In the depicted embodiments, electronic device 10 is a mobile phone. However, in other embodiments, electronic device 10 may be another type of handheld device such as a tablet computer, a laptop computer, a personal digital assistant, a camera, an e-book reader, a game controller, or the like. In yet other embodiments, electronic device 10 may be a non-handheld device such as a consumer appliance or may be part of another device, e.g., a vehicle.

FIG. 3A and FIG. 3B are exploded views of parts of device 10 which illustrate the relative positions of certain components of screen 12 and the above-noted force sensors. As shown, screen 12 is a touch sensitive screen formed by three adjoining layers: cover 20, touch sensor 22, and display 24. Each layer is curved at its sides to extend over sides 14a and 14b (FIG. 1).

Cover 20 may be formed of glass, plastic, or another material that is suitably durable and transparent. Touch sensor 22 may be a capacitive touch sensor, a resistive touch sensor, or another type of sensor suitable to detect a user's touch through cover 20. Touch sensor 22 is configured to detect a user's touch, and in response, generates one or more signals indicating the location of the touch. Display 24 may be a LCD display, an OLED display, or the like.

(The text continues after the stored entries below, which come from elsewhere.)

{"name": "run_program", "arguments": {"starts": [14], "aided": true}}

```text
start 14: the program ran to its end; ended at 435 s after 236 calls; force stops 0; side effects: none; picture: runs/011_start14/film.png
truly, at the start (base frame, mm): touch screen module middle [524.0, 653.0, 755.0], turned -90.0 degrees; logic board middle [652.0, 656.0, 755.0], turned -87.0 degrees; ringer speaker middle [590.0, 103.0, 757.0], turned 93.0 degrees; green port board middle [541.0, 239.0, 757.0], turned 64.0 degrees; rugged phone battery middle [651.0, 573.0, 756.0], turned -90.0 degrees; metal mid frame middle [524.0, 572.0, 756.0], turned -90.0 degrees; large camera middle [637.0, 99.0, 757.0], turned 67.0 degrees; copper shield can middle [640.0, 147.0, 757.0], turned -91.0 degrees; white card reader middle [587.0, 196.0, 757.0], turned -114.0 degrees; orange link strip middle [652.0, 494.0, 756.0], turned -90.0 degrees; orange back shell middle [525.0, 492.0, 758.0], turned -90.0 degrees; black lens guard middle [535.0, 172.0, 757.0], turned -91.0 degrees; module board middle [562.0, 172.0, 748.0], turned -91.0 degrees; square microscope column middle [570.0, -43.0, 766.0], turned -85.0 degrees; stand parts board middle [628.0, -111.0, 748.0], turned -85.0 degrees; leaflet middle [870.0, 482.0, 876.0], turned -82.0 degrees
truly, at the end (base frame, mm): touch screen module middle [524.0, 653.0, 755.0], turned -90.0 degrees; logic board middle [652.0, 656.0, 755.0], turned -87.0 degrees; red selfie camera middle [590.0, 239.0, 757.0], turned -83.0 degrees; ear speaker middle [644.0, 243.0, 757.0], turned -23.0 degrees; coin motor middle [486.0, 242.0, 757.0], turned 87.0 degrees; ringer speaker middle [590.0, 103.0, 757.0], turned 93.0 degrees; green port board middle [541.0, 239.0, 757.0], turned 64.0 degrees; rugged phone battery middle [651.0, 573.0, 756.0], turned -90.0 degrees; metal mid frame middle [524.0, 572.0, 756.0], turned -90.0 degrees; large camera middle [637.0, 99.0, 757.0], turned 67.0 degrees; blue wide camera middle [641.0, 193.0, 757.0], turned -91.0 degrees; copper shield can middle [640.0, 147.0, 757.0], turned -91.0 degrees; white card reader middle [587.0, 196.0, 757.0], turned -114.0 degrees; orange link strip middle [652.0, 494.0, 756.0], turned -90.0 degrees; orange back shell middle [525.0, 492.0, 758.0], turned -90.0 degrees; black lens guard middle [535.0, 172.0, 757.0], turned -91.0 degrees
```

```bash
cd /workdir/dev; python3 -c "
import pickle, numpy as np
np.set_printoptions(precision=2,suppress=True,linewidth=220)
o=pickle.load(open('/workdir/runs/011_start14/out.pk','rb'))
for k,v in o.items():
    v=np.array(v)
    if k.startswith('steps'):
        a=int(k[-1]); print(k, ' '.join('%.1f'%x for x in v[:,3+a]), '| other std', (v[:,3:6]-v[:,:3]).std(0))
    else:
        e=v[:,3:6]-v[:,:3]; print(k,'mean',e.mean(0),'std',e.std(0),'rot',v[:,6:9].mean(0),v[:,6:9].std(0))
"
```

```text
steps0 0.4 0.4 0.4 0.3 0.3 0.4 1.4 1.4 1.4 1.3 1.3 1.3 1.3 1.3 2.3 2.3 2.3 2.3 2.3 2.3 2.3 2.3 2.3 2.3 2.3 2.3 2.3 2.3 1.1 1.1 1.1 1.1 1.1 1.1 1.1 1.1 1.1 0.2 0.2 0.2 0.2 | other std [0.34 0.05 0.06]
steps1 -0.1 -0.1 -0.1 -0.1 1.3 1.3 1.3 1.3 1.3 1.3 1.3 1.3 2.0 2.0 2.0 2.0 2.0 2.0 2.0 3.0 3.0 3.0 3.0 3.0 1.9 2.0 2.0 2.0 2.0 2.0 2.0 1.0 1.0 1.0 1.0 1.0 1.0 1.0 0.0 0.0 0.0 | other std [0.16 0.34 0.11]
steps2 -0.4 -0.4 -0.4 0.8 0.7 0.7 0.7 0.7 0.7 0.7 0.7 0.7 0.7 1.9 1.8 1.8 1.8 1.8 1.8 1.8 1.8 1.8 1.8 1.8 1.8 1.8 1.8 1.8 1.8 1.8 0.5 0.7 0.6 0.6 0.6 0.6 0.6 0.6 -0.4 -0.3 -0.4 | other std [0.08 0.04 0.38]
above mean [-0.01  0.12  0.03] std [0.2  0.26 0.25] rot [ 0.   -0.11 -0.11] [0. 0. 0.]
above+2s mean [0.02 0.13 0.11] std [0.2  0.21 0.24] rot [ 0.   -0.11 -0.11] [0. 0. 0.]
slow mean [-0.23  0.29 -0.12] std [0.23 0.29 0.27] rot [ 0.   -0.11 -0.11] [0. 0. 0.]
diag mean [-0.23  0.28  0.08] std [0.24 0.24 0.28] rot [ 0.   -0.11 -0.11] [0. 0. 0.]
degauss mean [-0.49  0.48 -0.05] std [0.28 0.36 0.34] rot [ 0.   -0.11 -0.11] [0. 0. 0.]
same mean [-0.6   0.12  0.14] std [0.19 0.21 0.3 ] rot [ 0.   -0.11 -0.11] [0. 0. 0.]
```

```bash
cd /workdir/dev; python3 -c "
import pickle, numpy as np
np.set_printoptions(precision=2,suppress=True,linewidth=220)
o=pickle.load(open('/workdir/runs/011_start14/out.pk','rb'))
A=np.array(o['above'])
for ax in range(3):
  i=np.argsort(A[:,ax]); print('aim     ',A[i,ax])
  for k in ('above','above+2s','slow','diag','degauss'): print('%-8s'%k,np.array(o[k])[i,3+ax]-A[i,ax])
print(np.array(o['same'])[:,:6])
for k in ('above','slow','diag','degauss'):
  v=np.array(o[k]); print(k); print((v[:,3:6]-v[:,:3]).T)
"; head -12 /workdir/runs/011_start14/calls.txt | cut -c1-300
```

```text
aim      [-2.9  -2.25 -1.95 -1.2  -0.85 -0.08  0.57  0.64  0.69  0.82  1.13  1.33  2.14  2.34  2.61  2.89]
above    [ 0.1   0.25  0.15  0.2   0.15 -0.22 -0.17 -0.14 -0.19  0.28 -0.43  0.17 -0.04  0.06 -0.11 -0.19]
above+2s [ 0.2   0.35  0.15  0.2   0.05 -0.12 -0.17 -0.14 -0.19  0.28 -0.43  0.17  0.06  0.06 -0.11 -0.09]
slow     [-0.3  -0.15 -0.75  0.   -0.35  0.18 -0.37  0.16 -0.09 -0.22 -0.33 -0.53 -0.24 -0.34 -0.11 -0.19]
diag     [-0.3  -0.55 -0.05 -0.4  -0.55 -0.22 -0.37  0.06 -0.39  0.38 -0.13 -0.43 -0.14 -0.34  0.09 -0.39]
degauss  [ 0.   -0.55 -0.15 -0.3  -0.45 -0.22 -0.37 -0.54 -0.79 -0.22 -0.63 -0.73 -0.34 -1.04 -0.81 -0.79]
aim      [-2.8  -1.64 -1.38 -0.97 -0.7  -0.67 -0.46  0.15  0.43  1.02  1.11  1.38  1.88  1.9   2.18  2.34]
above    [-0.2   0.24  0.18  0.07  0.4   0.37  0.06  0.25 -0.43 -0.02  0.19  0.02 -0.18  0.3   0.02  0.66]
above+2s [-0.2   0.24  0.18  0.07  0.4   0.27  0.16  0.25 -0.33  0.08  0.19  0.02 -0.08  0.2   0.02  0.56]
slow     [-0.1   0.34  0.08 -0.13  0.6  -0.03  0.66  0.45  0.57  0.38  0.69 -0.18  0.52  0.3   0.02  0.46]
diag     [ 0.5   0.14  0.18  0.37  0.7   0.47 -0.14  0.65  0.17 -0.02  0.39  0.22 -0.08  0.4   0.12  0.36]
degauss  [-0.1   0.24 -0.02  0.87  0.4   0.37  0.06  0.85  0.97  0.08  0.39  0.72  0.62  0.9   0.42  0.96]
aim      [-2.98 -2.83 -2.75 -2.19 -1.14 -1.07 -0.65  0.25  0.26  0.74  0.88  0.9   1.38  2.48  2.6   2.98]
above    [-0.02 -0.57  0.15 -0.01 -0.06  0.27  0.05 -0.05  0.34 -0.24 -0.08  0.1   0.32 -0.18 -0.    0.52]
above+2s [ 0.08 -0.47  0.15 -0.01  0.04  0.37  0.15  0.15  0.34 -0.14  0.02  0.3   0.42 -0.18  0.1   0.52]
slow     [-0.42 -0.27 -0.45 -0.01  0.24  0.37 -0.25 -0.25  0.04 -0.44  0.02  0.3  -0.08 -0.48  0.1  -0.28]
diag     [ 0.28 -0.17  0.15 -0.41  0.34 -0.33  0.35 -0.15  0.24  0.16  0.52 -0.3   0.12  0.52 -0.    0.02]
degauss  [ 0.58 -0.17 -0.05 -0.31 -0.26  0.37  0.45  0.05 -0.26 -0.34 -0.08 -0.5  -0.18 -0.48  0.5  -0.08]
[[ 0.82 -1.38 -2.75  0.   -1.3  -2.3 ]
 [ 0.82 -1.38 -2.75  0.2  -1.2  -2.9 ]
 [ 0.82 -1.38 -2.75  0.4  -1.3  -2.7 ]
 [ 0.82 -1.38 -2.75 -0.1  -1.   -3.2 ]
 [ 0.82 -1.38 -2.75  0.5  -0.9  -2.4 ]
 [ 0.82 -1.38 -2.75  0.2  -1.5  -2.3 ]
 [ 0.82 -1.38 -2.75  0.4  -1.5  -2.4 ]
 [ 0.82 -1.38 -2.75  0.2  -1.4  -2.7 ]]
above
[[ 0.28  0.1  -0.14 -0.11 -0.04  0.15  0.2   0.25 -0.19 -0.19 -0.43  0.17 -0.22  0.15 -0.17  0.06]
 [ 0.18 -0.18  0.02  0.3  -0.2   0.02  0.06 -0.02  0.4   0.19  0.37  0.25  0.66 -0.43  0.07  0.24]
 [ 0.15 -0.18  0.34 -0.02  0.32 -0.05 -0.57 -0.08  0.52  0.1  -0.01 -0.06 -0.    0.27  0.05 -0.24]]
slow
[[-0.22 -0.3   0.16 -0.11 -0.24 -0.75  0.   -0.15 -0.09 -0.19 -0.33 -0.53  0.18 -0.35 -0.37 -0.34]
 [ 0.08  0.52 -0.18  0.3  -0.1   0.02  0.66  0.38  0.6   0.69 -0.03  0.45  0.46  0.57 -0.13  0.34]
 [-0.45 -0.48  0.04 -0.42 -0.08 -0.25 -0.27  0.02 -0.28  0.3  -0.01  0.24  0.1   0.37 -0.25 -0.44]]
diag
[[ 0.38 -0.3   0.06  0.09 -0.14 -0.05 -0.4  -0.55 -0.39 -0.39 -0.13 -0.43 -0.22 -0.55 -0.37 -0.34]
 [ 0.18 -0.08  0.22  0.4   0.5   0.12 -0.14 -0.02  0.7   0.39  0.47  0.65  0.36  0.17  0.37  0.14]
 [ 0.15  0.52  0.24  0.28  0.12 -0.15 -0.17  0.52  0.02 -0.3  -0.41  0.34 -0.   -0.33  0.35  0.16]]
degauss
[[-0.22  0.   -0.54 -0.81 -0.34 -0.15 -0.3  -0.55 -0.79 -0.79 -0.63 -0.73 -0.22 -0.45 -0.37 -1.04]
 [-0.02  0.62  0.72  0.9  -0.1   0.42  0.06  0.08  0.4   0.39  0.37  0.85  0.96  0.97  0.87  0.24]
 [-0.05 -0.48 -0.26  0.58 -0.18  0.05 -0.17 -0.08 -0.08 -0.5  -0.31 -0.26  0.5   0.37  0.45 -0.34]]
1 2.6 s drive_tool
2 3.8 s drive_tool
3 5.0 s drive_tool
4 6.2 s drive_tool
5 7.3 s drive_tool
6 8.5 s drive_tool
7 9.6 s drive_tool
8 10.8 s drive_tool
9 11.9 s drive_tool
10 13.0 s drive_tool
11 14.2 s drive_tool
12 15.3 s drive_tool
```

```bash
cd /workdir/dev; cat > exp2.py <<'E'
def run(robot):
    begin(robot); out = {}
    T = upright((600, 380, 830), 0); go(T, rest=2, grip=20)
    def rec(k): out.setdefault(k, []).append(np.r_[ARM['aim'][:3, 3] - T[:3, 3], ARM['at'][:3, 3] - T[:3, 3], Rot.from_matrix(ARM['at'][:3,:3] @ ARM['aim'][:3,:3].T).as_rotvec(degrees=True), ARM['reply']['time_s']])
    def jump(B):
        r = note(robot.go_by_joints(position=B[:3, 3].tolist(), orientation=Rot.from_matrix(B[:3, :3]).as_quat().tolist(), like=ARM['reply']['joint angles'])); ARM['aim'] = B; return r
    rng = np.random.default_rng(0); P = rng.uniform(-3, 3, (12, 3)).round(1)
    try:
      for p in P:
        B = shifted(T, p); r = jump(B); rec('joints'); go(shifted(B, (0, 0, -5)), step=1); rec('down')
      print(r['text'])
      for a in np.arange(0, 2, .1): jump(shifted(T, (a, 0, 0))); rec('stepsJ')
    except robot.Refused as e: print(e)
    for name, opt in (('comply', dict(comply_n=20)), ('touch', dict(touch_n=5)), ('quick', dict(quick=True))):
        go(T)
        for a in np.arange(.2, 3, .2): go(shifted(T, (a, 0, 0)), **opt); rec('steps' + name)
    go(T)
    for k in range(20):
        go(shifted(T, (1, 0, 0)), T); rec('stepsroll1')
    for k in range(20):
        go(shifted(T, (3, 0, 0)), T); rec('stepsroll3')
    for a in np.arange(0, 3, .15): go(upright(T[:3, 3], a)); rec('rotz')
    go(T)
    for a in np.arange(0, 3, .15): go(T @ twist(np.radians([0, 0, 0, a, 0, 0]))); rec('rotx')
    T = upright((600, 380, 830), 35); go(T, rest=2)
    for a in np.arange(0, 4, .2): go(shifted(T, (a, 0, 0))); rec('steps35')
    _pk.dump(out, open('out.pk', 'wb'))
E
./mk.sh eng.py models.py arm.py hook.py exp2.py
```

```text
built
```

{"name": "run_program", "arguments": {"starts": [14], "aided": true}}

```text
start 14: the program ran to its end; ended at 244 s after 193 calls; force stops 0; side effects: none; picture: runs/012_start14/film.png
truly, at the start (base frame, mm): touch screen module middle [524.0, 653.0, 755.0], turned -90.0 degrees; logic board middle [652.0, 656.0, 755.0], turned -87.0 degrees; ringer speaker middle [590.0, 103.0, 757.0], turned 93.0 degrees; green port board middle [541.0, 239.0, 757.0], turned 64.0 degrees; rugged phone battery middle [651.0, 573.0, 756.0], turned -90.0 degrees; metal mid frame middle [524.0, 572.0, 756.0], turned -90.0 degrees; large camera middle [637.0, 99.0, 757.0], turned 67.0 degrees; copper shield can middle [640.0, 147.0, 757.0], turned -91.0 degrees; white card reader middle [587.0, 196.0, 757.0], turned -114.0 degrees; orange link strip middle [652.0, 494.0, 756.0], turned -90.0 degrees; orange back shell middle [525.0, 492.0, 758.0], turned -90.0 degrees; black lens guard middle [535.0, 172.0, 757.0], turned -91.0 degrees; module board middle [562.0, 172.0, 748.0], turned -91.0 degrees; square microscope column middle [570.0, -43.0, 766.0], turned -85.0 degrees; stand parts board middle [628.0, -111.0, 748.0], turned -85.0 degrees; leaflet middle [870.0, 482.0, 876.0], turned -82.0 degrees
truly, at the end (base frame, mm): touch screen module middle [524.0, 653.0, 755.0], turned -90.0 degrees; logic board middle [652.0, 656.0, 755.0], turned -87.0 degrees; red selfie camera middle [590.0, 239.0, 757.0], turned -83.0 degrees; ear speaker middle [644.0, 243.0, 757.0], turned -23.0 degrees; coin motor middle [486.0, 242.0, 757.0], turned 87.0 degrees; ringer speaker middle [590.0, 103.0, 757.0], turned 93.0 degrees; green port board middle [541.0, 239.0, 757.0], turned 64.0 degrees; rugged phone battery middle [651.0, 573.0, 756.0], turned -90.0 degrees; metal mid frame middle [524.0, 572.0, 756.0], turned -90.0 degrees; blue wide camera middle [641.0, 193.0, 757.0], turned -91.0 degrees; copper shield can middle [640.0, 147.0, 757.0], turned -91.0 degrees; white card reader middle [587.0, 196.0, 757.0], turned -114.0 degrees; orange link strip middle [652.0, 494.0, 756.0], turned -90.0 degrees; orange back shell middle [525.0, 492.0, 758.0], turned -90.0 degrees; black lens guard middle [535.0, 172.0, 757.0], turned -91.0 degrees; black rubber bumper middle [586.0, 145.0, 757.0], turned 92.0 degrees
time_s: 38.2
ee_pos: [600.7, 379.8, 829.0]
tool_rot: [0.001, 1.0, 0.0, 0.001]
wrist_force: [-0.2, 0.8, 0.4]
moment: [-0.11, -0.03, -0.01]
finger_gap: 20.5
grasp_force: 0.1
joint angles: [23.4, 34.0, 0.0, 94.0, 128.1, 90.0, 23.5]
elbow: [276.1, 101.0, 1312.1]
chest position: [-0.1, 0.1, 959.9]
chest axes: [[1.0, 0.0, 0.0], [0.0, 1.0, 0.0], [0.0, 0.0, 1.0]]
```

As shown, two elongate force sensors 26a and 26b are provided next to display 24. Each of force sensors 26a and 26b may be shaped to fit against the inside surface of display 24. Each of force sensors 26a and 26b senses forces applied to device 10 by a user, e.g., on cover 20 or a casing of device 10. So, each of force sensors 26a and 26b may sense forces transmitted through cover 20, touch sensor 22, and display 24. In an embodiment, each of the force sensors may be configured to be sensitive to forces in the range of 0-100 N.

Each of force sensors 26a and 26b may also sense forces applied by a user to a case or holster. Conveniently, this allows a user to provide pressure input by way of the force sensors without removing electronic device 10 from the case or holster.

Each of force sensors 26a and 26b is configured to detect forces applied by a user, and in response, generates one or more signals indicating at least one location of the forces and at least one magnitude of the forces. As detailed below, these signals may be used to form a force map, describing the magnitude of forces applied by the user at a plurality of locations along the length of the sensor. As detailed below, these signals may be processed by device 10 to determine a user input.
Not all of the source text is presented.